On 21 February 2010, two and a half months after Kristina Keneally had become Premier, the New South Wales Government published its Metropolitan Transport Plan. This saw a return to the older North West Rail Link proposal and the cancellation of the entire Sydney Metro project.[21][22] At the time, construction was anticipated to begin in 2017. In August 2010 the State Government applied to Infrastructure Australia for funding to accelerate the delivery of the project, but no funding was granted.[4]

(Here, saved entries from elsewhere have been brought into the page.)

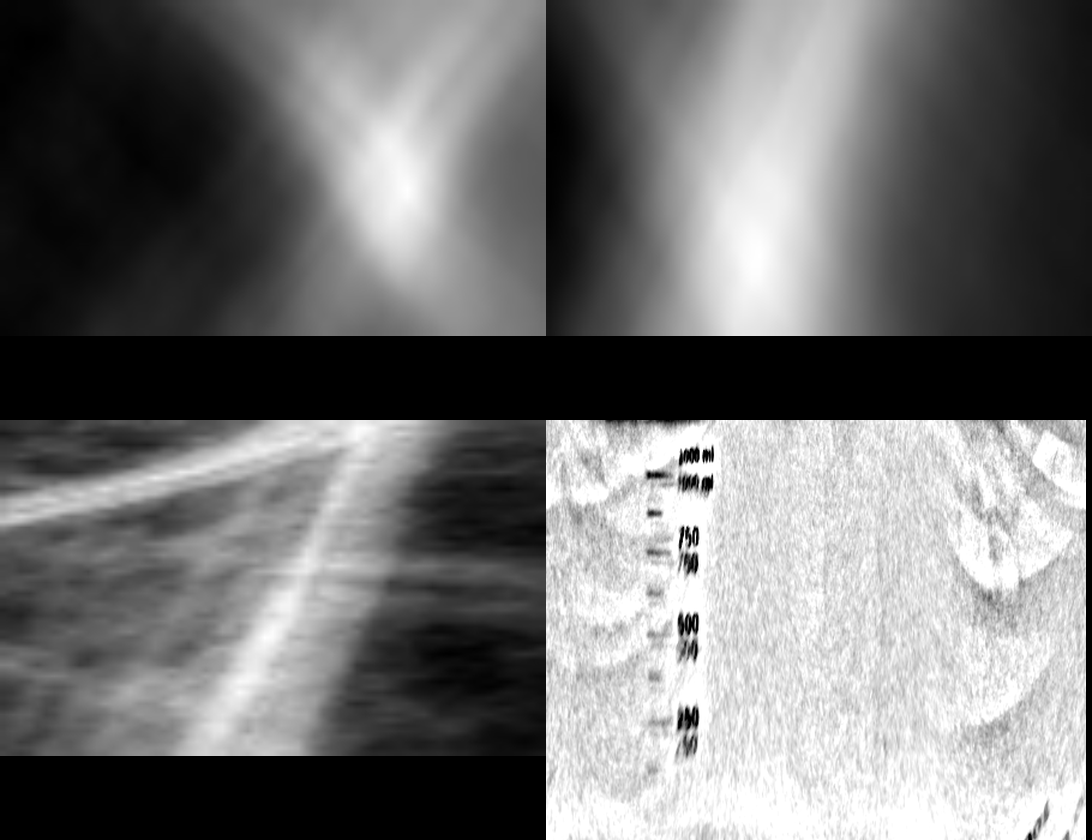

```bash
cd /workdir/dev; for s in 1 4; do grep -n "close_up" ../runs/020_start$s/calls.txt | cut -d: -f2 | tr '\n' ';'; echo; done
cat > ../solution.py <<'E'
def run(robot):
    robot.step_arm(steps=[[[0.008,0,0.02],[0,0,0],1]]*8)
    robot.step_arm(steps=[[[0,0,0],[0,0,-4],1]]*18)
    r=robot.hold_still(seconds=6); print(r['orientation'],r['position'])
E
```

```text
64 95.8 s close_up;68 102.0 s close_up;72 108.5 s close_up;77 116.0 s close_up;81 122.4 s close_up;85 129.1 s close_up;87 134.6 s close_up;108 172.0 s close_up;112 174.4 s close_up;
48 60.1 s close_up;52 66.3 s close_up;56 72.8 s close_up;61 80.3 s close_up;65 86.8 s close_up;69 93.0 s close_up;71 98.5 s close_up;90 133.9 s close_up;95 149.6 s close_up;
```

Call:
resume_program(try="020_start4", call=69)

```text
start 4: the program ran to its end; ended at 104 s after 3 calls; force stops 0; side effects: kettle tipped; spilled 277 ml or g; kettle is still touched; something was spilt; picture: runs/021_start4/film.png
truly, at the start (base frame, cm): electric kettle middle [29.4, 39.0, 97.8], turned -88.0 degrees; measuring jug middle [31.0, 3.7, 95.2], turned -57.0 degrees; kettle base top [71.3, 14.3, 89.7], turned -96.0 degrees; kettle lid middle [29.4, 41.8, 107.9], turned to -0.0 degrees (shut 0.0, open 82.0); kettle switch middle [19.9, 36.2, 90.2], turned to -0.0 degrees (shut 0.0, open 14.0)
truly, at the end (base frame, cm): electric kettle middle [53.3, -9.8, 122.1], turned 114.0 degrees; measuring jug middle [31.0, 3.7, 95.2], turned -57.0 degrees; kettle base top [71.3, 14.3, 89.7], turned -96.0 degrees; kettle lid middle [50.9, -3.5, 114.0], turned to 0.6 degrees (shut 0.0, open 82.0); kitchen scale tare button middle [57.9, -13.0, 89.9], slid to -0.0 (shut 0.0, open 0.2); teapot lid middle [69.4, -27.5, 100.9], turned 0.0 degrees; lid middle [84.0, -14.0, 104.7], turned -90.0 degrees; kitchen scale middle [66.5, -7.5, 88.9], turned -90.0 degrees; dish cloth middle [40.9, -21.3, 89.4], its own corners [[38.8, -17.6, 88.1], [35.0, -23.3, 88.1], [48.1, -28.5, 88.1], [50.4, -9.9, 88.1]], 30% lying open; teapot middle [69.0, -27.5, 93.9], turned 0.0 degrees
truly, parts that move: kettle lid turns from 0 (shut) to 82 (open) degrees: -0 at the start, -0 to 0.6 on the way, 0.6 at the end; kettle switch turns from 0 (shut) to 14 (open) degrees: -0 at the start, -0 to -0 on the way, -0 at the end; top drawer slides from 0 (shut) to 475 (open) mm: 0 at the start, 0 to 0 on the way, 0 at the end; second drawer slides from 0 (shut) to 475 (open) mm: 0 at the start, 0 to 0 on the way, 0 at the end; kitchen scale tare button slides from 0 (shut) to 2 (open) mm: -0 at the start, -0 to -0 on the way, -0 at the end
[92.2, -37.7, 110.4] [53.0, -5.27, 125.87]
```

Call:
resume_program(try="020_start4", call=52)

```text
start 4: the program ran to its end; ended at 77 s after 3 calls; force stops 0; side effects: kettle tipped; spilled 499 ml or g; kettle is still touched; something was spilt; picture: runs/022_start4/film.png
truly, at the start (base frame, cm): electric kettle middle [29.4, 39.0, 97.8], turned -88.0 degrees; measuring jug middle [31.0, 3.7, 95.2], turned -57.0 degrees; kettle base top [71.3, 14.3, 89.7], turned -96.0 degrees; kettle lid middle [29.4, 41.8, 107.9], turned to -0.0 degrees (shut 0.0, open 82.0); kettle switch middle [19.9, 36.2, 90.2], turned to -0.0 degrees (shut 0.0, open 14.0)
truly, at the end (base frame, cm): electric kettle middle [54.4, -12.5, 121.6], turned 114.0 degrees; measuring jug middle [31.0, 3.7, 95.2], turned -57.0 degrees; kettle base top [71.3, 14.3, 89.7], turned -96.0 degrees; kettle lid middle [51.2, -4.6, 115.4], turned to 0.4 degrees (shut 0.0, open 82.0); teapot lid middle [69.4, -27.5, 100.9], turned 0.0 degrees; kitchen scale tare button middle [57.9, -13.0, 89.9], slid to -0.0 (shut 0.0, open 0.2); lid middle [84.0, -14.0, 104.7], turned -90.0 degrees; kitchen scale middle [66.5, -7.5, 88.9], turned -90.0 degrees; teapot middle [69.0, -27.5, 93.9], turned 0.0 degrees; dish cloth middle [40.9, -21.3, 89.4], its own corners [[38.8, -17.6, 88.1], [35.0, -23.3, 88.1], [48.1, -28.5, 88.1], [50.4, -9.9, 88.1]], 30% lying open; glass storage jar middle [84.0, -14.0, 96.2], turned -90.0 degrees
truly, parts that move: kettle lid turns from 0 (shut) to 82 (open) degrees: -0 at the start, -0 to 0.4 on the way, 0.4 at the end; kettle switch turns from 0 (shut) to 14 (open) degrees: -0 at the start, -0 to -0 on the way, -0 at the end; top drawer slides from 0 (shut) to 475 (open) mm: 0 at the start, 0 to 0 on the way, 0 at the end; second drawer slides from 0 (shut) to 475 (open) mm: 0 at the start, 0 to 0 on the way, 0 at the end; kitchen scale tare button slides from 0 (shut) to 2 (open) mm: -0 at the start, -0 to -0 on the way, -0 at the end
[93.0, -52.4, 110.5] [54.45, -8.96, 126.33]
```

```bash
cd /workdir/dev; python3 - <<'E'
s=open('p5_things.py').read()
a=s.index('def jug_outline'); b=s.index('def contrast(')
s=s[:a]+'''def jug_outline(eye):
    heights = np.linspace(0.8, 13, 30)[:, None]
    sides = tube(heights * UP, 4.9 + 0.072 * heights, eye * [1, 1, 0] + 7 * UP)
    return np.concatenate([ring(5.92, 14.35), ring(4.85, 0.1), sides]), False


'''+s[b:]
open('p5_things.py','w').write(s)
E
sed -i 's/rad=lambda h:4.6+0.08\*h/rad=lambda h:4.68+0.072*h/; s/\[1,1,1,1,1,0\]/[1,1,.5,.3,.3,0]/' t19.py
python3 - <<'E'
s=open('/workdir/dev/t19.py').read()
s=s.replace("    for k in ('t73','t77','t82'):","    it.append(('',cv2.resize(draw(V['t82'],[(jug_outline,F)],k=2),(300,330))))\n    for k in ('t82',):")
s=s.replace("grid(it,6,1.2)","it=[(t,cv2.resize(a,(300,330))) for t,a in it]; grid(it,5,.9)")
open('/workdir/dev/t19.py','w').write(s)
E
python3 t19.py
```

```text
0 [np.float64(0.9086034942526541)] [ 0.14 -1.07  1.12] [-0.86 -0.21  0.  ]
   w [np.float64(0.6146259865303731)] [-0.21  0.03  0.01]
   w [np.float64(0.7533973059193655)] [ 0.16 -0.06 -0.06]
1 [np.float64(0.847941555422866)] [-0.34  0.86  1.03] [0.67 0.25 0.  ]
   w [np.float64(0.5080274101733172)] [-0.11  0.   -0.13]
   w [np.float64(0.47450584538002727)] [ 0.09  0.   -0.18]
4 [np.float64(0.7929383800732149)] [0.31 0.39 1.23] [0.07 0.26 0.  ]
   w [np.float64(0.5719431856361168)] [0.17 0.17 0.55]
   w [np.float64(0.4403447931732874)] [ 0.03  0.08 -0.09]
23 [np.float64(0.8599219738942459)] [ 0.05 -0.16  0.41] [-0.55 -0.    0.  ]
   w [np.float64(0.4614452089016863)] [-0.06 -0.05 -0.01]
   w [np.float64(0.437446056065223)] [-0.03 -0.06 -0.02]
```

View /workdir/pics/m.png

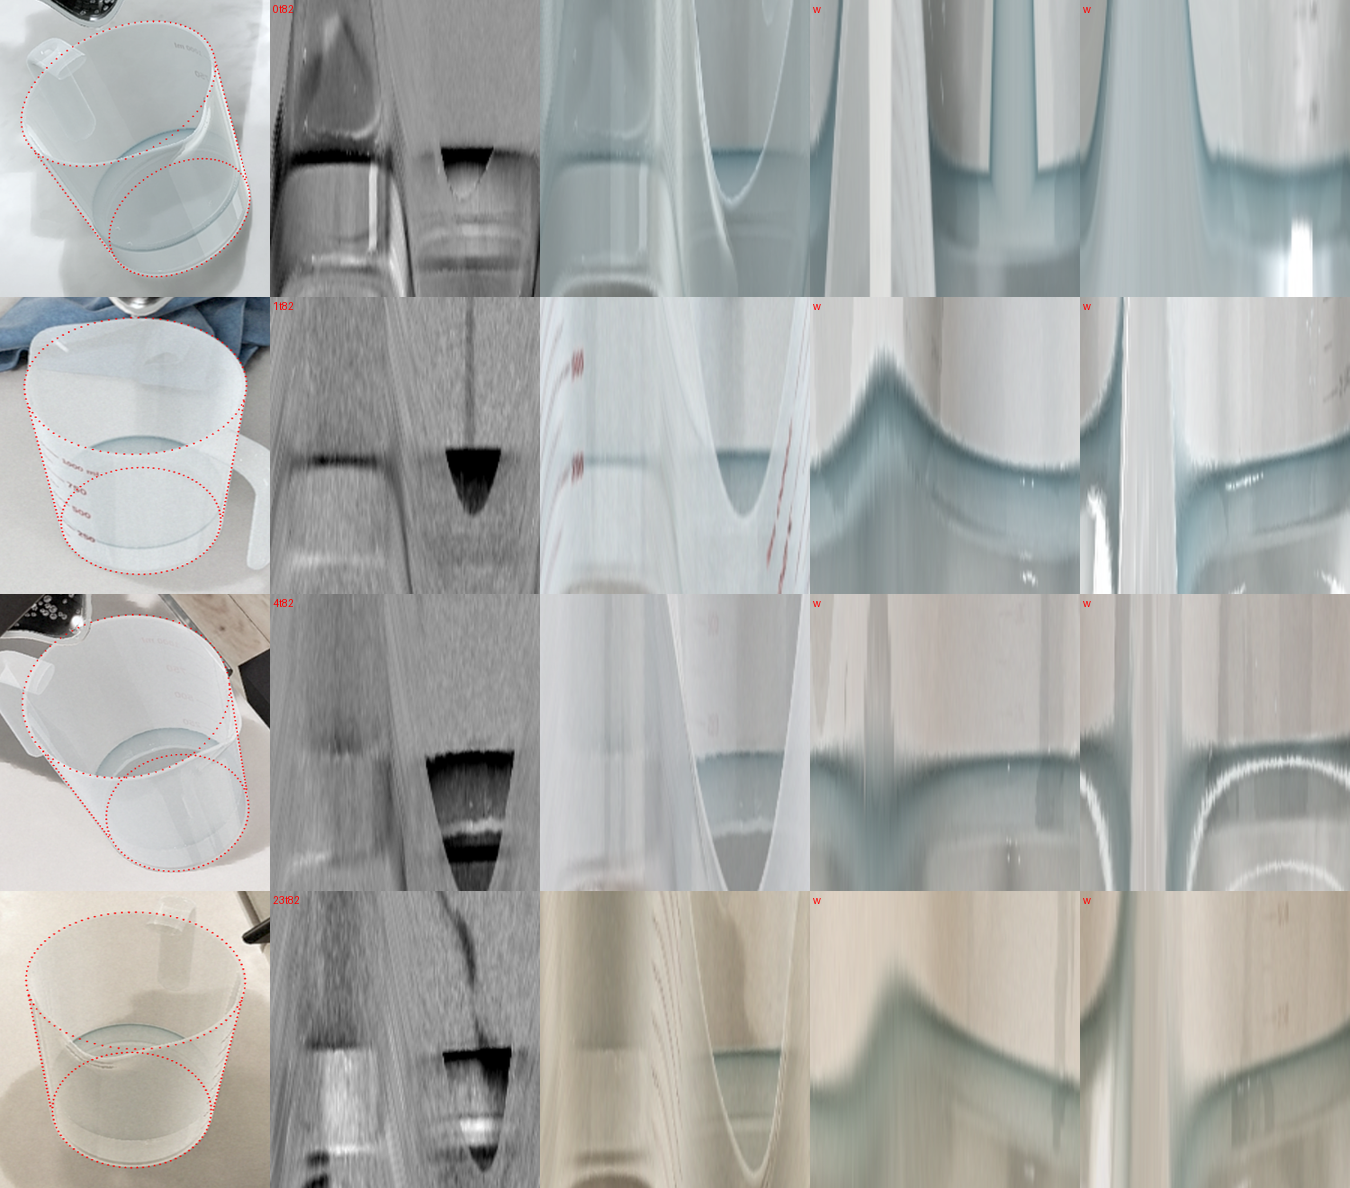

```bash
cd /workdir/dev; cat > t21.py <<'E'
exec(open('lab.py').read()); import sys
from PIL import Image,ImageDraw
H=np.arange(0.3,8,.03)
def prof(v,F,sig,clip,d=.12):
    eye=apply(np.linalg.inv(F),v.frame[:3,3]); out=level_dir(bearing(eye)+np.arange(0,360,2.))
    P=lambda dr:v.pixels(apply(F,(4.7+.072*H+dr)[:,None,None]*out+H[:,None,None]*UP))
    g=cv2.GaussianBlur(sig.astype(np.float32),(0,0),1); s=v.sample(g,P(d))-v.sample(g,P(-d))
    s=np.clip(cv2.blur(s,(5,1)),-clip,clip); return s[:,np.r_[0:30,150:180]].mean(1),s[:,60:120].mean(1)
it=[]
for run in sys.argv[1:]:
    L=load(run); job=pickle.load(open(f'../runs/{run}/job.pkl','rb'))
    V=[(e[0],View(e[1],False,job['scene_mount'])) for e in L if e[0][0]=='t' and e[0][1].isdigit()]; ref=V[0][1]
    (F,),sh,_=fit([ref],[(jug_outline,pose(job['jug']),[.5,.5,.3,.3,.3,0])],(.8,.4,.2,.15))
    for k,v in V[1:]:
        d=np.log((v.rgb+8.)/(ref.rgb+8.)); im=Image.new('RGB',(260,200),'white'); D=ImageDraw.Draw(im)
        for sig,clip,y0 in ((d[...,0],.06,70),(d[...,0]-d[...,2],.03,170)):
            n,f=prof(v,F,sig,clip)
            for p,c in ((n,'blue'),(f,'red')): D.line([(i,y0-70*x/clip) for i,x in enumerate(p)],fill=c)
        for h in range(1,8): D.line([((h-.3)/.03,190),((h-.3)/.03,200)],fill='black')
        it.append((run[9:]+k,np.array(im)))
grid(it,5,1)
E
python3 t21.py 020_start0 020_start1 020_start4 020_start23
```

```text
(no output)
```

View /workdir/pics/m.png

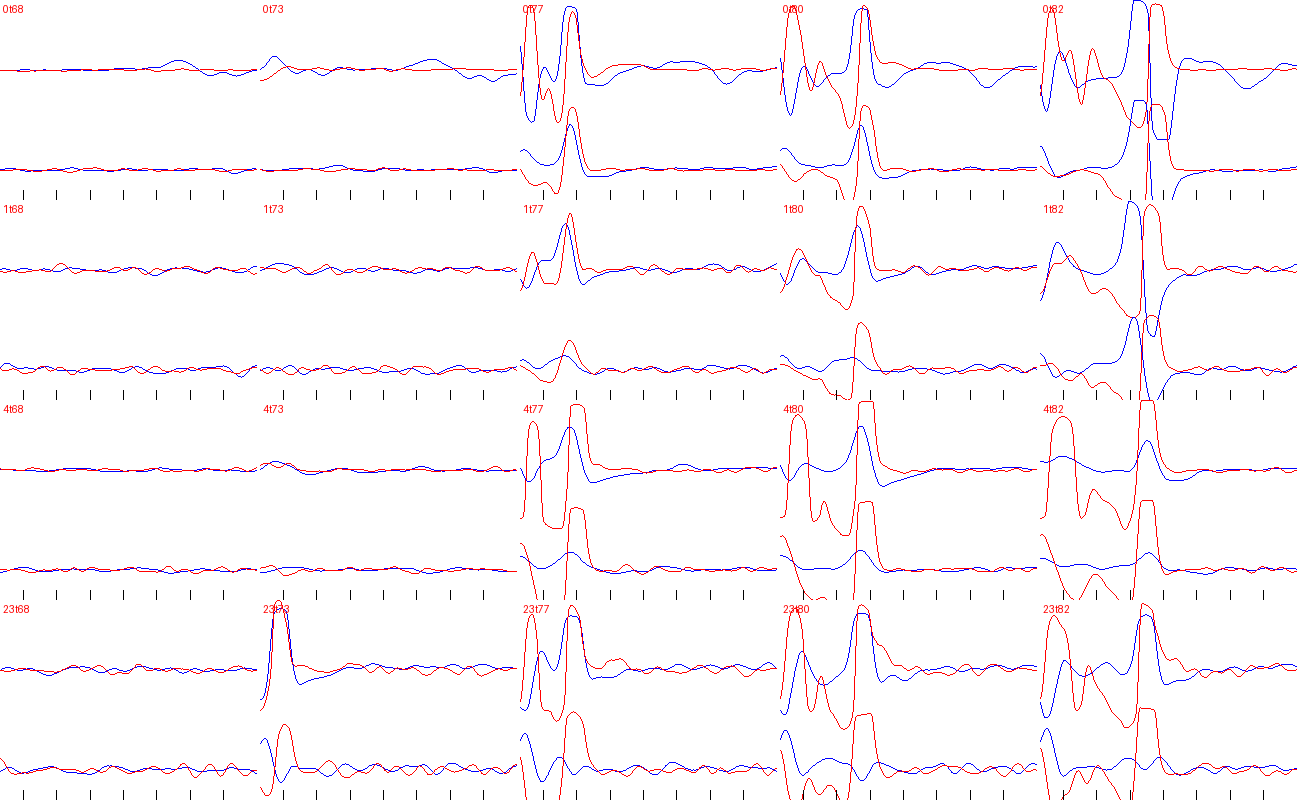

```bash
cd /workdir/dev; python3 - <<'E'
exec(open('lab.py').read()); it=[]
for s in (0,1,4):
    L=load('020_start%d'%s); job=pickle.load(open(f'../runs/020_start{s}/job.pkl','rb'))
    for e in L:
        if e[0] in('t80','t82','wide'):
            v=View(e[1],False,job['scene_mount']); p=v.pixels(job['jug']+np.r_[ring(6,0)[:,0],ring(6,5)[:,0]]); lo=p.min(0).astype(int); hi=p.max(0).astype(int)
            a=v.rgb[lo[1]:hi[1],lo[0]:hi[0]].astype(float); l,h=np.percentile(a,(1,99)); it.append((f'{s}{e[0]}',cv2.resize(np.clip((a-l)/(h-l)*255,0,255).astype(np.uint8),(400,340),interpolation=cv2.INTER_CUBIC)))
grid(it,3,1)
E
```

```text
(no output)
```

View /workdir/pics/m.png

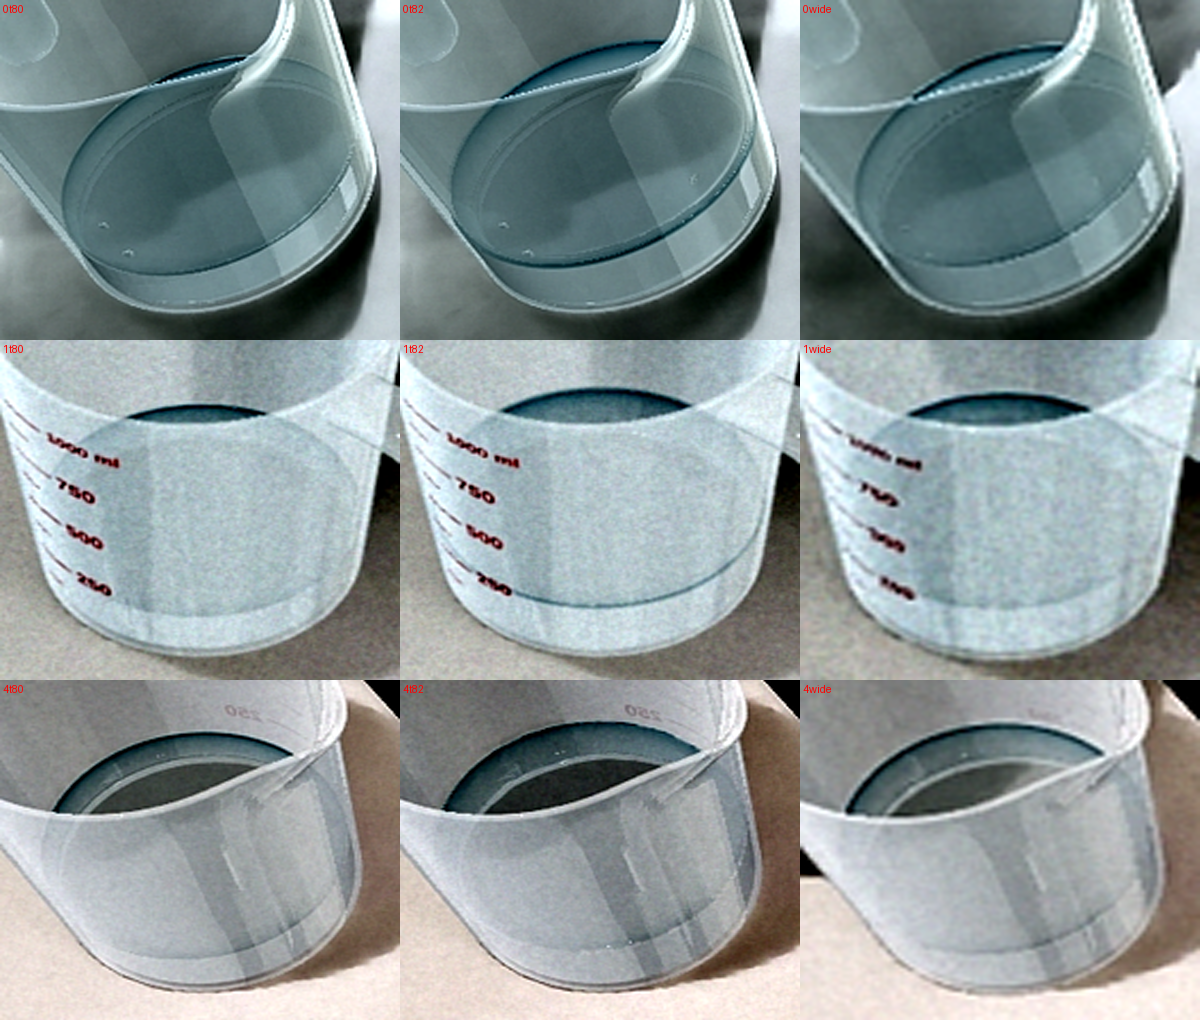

Starting construction on the North West Rail Link was a key promise made by then-Opposition Leader Barry O'Farrell in the run up to the New South Wales state election held in March 2011.[23] When the O'Farrell Government took office, the line was proposed to form part of the mainline network and would be served by double deck rolling stock, like other rail lines in Sydney. The route proposal put forward in May 2011 by the government was a 23km rail route with six new stations, and the possibility of two more to be built at point in the future.[4][24] A report released in July 2011 indicated that upon opening of the line, four to six trains per hour would connect Rouse Hill station with Chatswood station via Epping.[25][26] Of these, only as few as 2 trains per hour would be able to continue from Chatswood to the CBD due to capacity constraints on the North Shore railway line.[27]

The design was changed to a driverless rapid transit line, featuring more frequent, lower capacity single deck trains.[28] All trains would terminate at Chatswood, with passengers required to change to conventional trains to continue to the city. This decision was controversial. Criticism was made that double-deck trains would permit more seated passengers to be carried per hour, and that passengers on long trips prefer to be seated.[29] Transport for NSW justified the decision by saying that longitudinal seating, the form of seating on most metro trains around the world, allows for ease of access for transient "hop-on, hop-off" passengers, and particularly for those with prams or trolleys. In the instance of journeys in which many people will be hopping on and off, longitudinal seating allows for people to stand and exit from their seat easily, as well as providing more standing or walking room along the carriage.[30]Template:Deadlink

Attempts to secure Federal funding

The Gillard Federal Government refused to commit any funding to the North West Rail Link because it favoured completion of the Parramatta to Epping section of the Parramatta to Chatswood route.[31] The refusal dated back to a promise made during the 2010 Federal election campaign, when Gillard's Australian Labor Party announced the federal government would fund 80 per cent ($2.1 billion) of the construction of the Parramatta to Epping rail link if it were re-elected at the 2010 Australian federal election.[32][33][34]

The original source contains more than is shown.